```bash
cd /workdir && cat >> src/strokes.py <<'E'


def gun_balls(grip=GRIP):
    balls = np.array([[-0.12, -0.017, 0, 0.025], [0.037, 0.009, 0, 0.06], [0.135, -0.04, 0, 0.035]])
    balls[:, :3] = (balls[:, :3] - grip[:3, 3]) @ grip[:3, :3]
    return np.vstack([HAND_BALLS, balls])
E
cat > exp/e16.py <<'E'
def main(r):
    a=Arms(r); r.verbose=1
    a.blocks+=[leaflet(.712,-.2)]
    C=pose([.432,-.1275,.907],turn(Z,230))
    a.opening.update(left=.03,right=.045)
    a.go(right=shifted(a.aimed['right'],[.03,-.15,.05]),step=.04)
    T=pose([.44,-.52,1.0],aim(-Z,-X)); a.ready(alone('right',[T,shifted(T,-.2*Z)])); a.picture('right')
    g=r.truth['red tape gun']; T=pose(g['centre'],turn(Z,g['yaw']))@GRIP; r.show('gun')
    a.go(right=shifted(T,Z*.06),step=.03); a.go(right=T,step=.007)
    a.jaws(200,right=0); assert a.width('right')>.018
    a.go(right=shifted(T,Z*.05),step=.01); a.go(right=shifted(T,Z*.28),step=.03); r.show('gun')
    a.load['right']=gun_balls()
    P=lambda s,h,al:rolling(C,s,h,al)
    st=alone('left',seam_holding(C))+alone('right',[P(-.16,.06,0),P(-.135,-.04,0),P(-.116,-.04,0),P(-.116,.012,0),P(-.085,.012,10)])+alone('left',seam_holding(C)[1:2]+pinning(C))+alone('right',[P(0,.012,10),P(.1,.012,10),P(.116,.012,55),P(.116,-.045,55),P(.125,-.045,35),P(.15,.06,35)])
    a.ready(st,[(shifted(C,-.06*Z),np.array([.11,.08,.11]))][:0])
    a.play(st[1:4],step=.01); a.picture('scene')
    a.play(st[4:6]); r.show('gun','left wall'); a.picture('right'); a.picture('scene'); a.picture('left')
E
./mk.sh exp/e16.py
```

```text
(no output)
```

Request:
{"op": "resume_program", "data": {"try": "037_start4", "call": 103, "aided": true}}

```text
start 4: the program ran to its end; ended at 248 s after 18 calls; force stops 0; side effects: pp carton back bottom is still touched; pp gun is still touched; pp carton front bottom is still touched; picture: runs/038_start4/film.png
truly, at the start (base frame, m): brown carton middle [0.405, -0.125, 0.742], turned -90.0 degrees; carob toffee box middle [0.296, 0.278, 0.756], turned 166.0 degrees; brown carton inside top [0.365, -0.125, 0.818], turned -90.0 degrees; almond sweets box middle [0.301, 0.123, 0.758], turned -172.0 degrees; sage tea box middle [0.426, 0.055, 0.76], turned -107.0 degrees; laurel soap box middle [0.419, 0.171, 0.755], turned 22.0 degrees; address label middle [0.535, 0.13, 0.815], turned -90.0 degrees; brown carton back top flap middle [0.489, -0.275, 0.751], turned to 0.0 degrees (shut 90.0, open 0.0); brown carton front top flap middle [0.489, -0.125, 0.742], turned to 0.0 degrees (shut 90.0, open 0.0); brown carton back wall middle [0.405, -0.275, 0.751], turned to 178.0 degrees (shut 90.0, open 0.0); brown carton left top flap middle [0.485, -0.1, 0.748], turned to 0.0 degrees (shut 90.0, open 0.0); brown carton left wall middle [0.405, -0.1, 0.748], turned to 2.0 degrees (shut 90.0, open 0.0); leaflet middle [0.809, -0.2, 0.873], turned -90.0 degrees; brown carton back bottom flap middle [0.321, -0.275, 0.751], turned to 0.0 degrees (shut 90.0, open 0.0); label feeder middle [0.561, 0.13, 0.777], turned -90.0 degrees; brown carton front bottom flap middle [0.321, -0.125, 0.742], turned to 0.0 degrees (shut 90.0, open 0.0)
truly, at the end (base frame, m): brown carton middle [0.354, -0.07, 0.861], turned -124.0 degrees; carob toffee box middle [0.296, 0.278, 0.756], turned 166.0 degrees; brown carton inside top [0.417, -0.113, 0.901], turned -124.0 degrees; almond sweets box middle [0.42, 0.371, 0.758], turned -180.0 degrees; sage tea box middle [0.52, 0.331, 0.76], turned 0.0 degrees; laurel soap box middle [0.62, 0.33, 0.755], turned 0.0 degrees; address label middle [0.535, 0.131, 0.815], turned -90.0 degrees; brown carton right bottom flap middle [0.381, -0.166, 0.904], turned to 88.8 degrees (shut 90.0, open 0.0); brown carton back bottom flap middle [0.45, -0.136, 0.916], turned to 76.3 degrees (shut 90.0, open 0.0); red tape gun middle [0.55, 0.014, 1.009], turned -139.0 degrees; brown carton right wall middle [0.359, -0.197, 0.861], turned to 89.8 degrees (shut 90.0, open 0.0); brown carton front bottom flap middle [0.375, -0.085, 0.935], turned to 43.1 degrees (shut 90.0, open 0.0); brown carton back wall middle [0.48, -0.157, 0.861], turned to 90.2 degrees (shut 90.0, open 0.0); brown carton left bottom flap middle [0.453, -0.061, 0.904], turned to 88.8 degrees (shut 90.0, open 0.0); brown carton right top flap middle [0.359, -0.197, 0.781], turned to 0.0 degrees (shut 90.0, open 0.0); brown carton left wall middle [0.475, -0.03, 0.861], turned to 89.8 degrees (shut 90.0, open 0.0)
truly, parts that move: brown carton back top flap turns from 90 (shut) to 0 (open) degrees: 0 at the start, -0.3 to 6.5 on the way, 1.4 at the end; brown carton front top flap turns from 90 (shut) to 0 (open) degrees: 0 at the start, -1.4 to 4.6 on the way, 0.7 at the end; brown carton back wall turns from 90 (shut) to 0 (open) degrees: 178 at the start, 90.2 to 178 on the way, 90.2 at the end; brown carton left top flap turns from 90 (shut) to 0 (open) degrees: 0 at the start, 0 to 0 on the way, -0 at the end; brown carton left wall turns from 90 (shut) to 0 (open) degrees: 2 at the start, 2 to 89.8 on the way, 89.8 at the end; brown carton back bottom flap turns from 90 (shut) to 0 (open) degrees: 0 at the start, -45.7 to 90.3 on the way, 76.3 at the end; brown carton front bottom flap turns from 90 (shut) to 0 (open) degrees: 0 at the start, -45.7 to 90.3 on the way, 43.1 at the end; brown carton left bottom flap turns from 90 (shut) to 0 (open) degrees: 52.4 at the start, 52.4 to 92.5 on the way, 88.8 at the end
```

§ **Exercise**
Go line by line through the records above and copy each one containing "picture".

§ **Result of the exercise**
    T=pose([.44,-.52,1.0],aim(-Z,-X)); a.ready(alone('right',[T,shifted(T,-.2*Z)])); a.picture('right')
    a.play(st[1:4],step=.01); a.picture('scene')
    a.play(st[4:6]); r.show('gun','left wall'); a.picture('right'); a.picture('scene'); a.picture('left')
start 4: the program ran to its end; ended at 248 s after 18 calls; force stops 0; side effects: pp carton back bottom is still touched; pp gun is still touched; pp carton front bottom is still touched; picture: runs/038_start4/film.png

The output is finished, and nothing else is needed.